Il y a dix ans, les marques de luxe fuyaient le pays, épuisées par les contraintes commerciales dictées par l’administration sur les importations et toutes les mesures ayant comme objectif la préservation de l’excédent commercial. Ralph Lauren, Yves Saint Laurent ou encore Armani avaient renoncé à leur activité dans le pays. Il était obligatoire d’exporter des produits nationaux pour un montant équivalent aux produits importés, ce qui entravait la fluidité des échanges et mettait en difficulté l’équilibre financier des entreprises étrangères, à l’exception de certaines comme Ermenegildo Zegna, qui avait trouvé la solution en exportant de la laine locale de Patagonie pour un montant similaire à celui de ses produits importés. L’assouplissement successif des mesures avait permis le retour de plusieurs marques haut de gamme.

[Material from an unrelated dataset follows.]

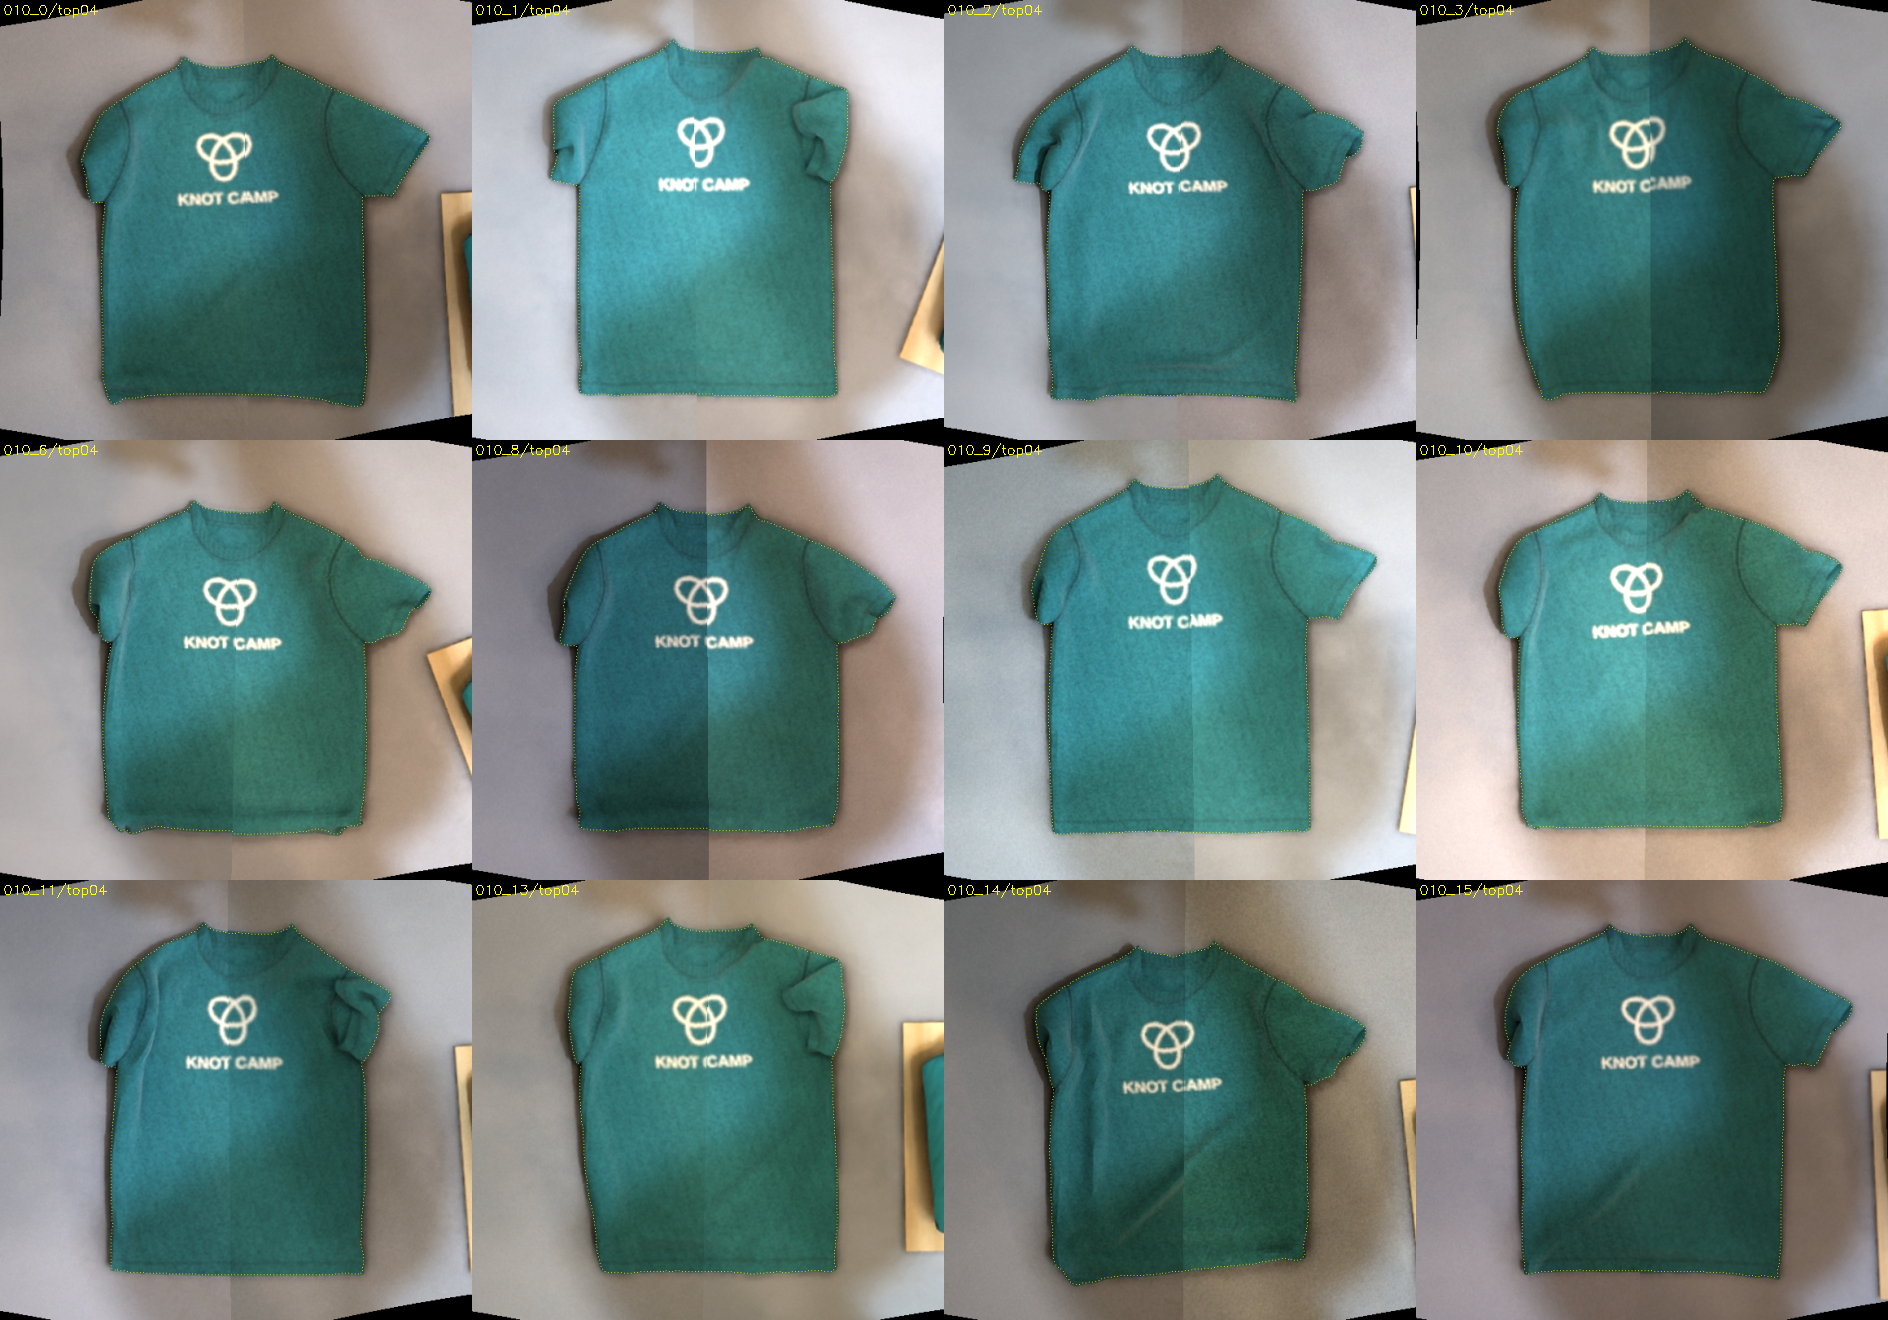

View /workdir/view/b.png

A court terme, si le marché se dérègle complètement, les firmes de luxe pourraient affluer. Un argument qui pourrait jouer en faveur de cette thèse, pour l’instant marginal, mais qui pourrait avoir du poids dans l’avenir: l'Argentine se classe au 15e rang mondial en termes d'adoption des crypto-monnaies. Elle devance la France qui se trouve en 23e position. Le nouveau président s’est montré plutôt favorable à cet outil financier et - si l’on considère que plusieurs maisons de luxe commencent à accepter les crypto-monnaies -, ceci pourrait permettre aux firmes de maintenir leur présence en Argentine en ayant recours à ce moyen de paiement pour la clientèle, au lieu de la monnaie locale. Si pour l’instant il s’agit d’une réalité embryonnaire, l’importance des cryptos dans l’économie sud-américaine (le Salvador a adopté les crypto-monnaies comme devise officielle) pourrait peser sur les choix des acteurs économiques dans le futur.

Toutefois, le programme libertarien extrême envisagé par le nouveau président risque de déclencher, pour l’heure, une nouvelle phase d’instabilité à moyen terme, ce que les marques abhorrent et dont toute la population du pays risque de faire les frais.